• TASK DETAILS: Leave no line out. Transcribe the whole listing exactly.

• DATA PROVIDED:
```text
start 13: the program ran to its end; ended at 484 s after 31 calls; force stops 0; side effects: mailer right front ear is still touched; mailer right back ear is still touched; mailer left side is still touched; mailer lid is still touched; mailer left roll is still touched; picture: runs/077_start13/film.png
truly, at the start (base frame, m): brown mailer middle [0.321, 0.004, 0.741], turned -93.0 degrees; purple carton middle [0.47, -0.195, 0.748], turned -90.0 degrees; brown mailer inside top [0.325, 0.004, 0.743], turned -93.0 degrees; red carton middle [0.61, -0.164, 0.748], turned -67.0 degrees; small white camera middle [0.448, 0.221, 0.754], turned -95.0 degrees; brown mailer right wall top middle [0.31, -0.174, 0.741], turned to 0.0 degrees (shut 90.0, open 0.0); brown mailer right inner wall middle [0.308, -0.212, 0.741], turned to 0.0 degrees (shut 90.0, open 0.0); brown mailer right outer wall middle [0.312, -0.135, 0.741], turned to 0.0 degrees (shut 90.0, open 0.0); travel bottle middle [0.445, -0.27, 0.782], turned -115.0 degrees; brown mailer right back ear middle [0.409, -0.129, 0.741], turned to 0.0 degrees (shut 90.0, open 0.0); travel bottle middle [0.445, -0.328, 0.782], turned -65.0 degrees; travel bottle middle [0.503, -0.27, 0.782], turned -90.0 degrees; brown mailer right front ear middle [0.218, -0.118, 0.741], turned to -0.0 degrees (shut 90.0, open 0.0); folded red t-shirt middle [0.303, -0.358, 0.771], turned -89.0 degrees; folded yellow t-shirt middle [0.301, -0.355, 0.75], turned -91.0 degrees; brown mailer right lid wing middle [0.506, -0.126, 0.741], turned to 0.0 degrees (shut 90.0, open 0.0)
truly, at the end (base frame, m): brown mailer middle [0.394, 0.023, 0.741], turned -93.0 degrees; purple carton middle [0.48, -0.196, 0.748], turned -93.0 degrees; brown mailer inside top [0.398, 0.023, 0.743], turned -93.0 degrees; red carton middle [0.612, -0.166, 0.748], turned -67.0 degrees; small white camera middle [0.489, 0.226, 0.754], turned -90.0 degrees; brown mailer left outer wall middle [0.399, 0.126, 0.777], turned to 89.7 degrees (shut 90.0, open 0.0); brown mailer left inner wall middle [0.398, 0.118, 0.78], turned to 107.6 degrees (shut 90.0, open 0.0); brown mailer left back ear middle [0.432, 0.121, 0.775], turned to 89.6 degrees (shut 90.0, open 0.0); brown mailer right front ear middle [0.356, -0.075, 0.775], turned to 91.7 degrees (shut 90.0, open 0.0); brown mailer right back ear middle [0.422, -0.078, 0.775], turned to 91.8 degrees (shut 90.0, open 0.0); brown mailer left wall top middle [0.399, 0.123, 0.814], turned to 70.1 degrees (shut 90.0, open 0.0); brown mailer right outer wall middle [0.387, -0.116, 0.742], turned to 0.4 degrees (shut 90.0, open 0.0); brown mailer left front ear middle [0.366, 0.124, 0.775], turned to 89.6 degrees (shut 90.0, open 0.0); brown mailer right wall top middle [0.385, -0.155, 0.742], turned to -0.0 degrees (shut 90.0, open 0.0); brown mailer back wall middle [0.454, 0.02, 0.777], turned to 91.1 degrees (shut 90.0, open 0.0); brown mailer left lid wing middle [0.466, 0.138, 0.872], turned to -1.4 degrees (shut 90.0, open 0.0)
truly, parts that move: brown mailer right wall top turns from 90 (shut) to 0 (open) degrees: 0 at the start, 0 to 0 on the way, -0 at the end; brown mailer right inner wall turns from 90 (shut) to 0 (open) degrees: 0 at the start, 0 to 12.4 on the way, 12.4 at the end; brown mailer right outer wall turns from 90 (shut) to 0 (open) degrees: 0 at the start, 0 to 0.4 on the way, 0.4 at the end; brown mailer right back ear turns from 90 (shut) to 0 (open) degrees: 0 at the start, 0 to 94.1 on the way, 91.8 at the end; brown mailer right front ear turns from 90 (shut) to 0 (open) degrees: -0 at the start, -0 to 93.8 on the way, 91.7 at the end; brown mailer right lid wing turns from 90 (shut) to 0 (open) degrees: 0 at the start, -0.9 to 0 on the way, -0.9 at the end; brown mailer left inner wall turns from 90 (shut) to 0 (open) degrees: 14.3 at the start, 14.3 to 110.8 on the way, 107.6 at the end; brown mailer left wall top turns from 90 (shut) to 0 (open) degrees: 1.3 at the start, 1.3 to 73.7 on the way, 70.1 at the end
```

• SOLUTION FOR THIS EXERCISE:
```text
start 13: the program ran to its end; ended at 484 s after 31 calls; force stops 0; side effects: mailer right front ear is still touched; mailer right back ear is still touched; mailer left side is still touched; mailer lid is still touched; mailer left roll is still touched; picture: runs/077_start13/film.png
truly, at the start (base frame, m): brown mailer middle [0.321, 0.004, 0.741], turned -93.0 degrees; purple carton middle [0.47, -0.195, 0.748], turned -90.0 degrees; brown mailer inside top [0.325, 0.004, 0.743], turned -93.0 degrees; red carton middle [0.61, -0.164, 0.748], turned -67.0 degrees; small white camera middle [0.448, 0.221, 0.754], turned -95.0 degrees; brown mailer right wall top middle [0.31, -0.174, 0.741], turned to 0.0 degrees (shut 90.0, open 0.0); brown mailer right inner wall middle [0.308, -0.212, 0.741], turned to 0.0 degrees (shut 90.0, open 0.0); brown mailer right outer wall middle [0.312, -0.135, 0.741], turned to 0.0 degrees (shut 90.0, open 0.0); travel bottle middle [0.445, -0.27, 0.782], turned -115.0 degrees; brown mailer right back ear middle [0.409, -0.129, 0.741], turned to 0.0 degrees (shut 90.0, open 0.0); travel bottle middle [0.445, -0.328, 0.782], turned -65.0 degrees; travel bottle middle [0.503, -0.27, 0.782], turned -90.0 degrees; brown mailer right front ear middle [0.218, -0.118, 0.741], turned to -0.0 degrees (shut 90.0, open 0.0); folded red t-shirt middle [0.303, -0.358, 0.771], turned -89.0 degrees; folded yellow t-shirt middle [0.301, -0.355, 0.75], turned -91.0 degrees; brown mailer right lid wing middle [0.506, -0.126, 0.741], turned to 0.0 degrees (shut 90.0, open 0.0)
truly, at the end (base frame, m): brown mailer middle [0.394, 0.023, 0.741], turned -93.0 degrees; purple carton middle [0.48, -0.196, 0.748], turned -93.0 degrees; brown mailer inside top [0.398, 0.023, 0.743], turned -93.0 degrees; red carton middle [0.612, -0.166, 0.748], turned -67.0 degrees; small white camera middle [0.489, 0.226, 0.754], turned -90.0 degrees; brown mailer left outer wall middle [0.399, 0.126, 0.777], turned to 89.7 degrees (shut 90.0, open 0.0); brown mailer left inner wall middle [0.398, 0.118, 0.78], turned to 107.6 degrees (shut 90.0, open 0.0); brown mailer left back ear middle [0.432, 0.121, 0.775], turned to 89.6 degrees (shut 90.0, open 0.0); brown mailer right front ear middle [0.356, -0.075, 0.775], turned to 91.7 degrees (shut 90.0, open 0.0); brown mailer right back ear middle [0.422, -0.078, 0.775], turned to 91.8 degrees (shut 90.0, open 0.0); brown mailer left wall top middle [0.399, 0.123, 0.814], turned to 70.1 degrees (shut 90.0, open 0.0); brown mailer right outer wall middle [0.387, -0.116, 0.742], turned to 0.4 degrees (shut 90.0, open 0.0); brown mailer left front ear middle [0.366, 0.124, 0.775], turned to 89.6 degrees (shut 90.0, open 0.0); brown mailer right wall top middle [0.385, -0.155, 0.742], turned to -0.0 degrees (shut 90.0, open 0.0); brown mailer back wall middle [0.454, 0.02, 0.777], turned to 91.1 degrees (shut 90.0, open 0.0); brown mailer left lid wing middle [0.466, 0.138, 0.872], turned to -1.4 degrees (shut 90.0, open 0.0)
truly, parts that move: brown mailer right wall top turns from 90 (shut) to 0 (open) degrees: 0 at the start, 0 to 0 on the way, -0 at the end; brown mailer right inner wall turns from 90 (shut) to 0 (open) degrees: 0 at the start, 0 to 12.4 on the way, 12.4 at the end; brown mailer right outer wall turns from 90 (shut) to 0 (open) degrees: 0 at the start, 0 to 0.4 on the way, 0.4 at the end; brown mailer right back ear turns from 90 (shut) to 0 (open) degrees: 0 at the start, 0 to 94.1 on the way, 91.8 at the end; brown mailer right front ear turns from 90 (shut) to 0 (open) degrees: -0 at the start, -0 to 93.8 on the way, 91.7 at the end; brown mailer right lid wing turns from 90 (shut) to 0 (open) degrees: 0 at the start, -0.9 to 0 on the way, -0.9 at the end; brown mailer left inner wall turns from 90 (shut) to 0 (open) degrees: 14.3 at the start, 14.3 to 110.8 on the way, 107.6 at the end; brown mailer left wall top turns from 90 (shut) to 0 (open) degrees: 1.3 at the start, 1.3 to 73.7 on the way, 70.1 at the end
```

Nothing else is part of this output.